Other Sources of Note: The Court also discussed the discretionary function exception and held that "the decision not to install guardrails despite the recommendations of state inspectors falls within the discretionary function exception of the GTLA." Id. at 887. The discretionary function exception is addressed elsewhere in this Chapter. For other cases involving liability for roads and bridges see Zamek v. O'Donnell, 2007 WL 98481 (Tenn. App. Jan. 16, 2007) (road markings and signage case); Mosely v. McCanless, 207 S.W.3d 247 (Tenn. Ct. App. 2006) (intersection and traffic control device case); (Burgess v. Harley, 934 S.W.2d 58 (Tenn. Ct. App. 1996) (intersection case); Reed v. Carter County, 2003 WL 22794485 (Tenn. App. Nov. 25, 2003) (bridge case).

Recent Cases: 

Bivins v. City of Murfreesboro, No. M2011-00634-COA-R3-CV, 2011 WL 6916764 (Tenn. Ct. App. Dec. 28, 2011) (remanding for findings of fact to support trial court’s conclusion that dangerous condition existed); Alexander v. City of Murfreesboro, No. M2010-00367-COA-R3-CV, 2011 WL 882441 (Tenn. Ct. App. Mar. 14, 2011) (analyzing notice requirement in dangerous roads case under GTLA); Russell v. Anderson County, No. E2010-00189-COA-R3-CV, 2011 WL 486900 (Tenn. Ct. App. Feb. 11, 2011) (discussing elements of dangerous roads case under GTLA); Bivins v. City of Murfreesboro, No. M2009-01590- COA-R3-CV, WL (Tenn. Ct. App. July 9, 2010) (reversing dismissal of dangerous roads case finding that City had notice that portions of road were dangerous and City’s argument that it did not have notice of prior accidents at exact location of wreck was not sufficient to support dismissal solely on grounds of lack of notice).

Watts v. Morris , No. W2008-00896-COA-R3-CV, 2009 WL 1228273 (Tenn. Ct. App. May 6, 2009) (affirming judgment of trial court on basis that plaintiff failed to prove that the street was a defective, unsafe, or dangerous condition for which the City's immunity was waived); Champlin v. Metropolitan Government of Nashville, No. M2007-02158-COA-R3-CV, 2009 WL 1065937 (Tenn. Ct. App.

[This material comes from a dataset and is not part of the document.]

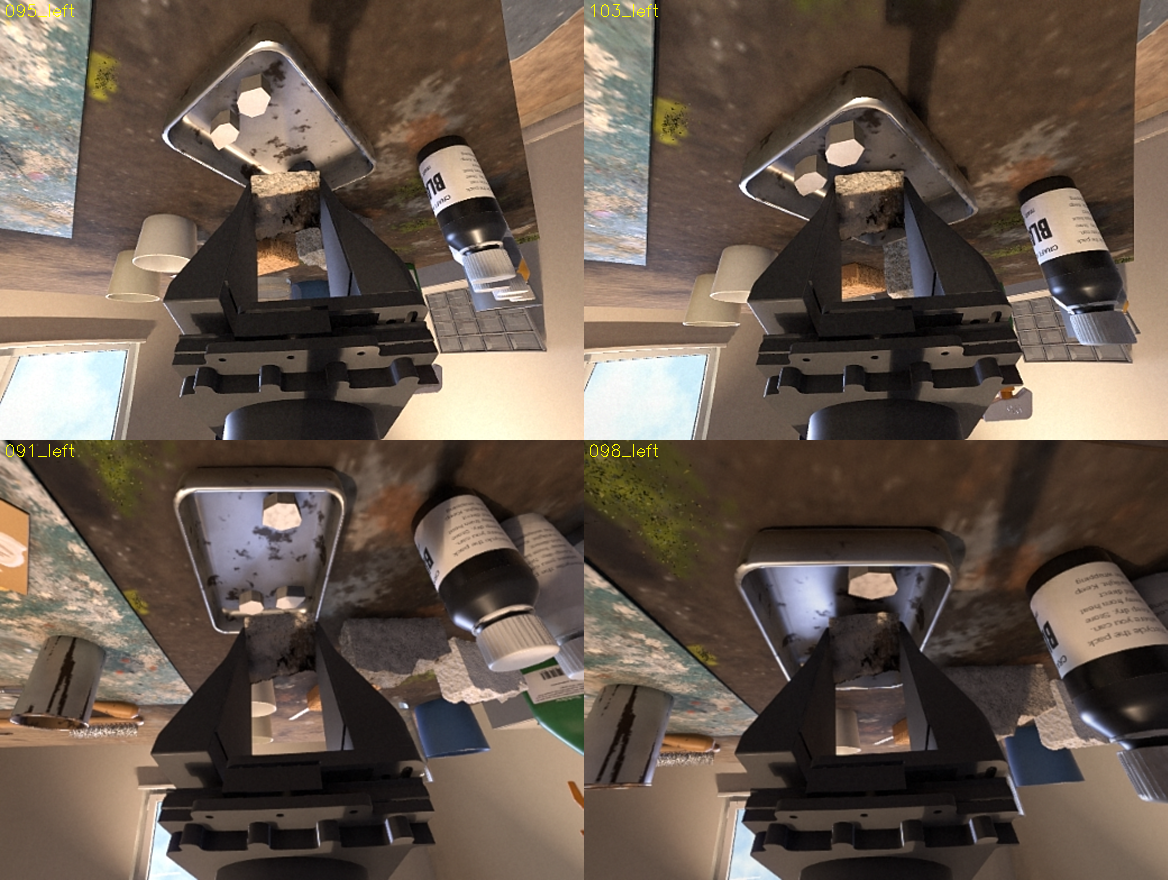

Apr. 20, 2009) (affirming summary judgment finding sidewalk inventory prepared for defendant city to identify Americans with Disabilities Act violations did not detail that any sidewalk constituted a "defective, unsafe or dangerous condition" to hold defendant city liable under the Governmental Tort Liability Act); Condra v. Bradley County, No. E2007-01290-COA-R3-CV, 2009 WL 196020 (Tenn. Ct. App. Jan. 28, 2009) (reversing summary judgment finding defendant county did not affirmatively show a lack of actual or constructive notice of the allegedly dangerous condition at intersection, and did not submit affidavit or other evidence to show that its maintenance of the intersection was a discretionary function); Ward v. City of Lebanon, et al., No. M2006-02520-COA-R3-CV, 2008 WL 1850864 (Tenn. Ct. App. Apr. 25, 2008) (holding City was not immune from suit under Tennessee Governmental Tort Liability Act because dangerous condition resulting in injury was reasonably foreseeable).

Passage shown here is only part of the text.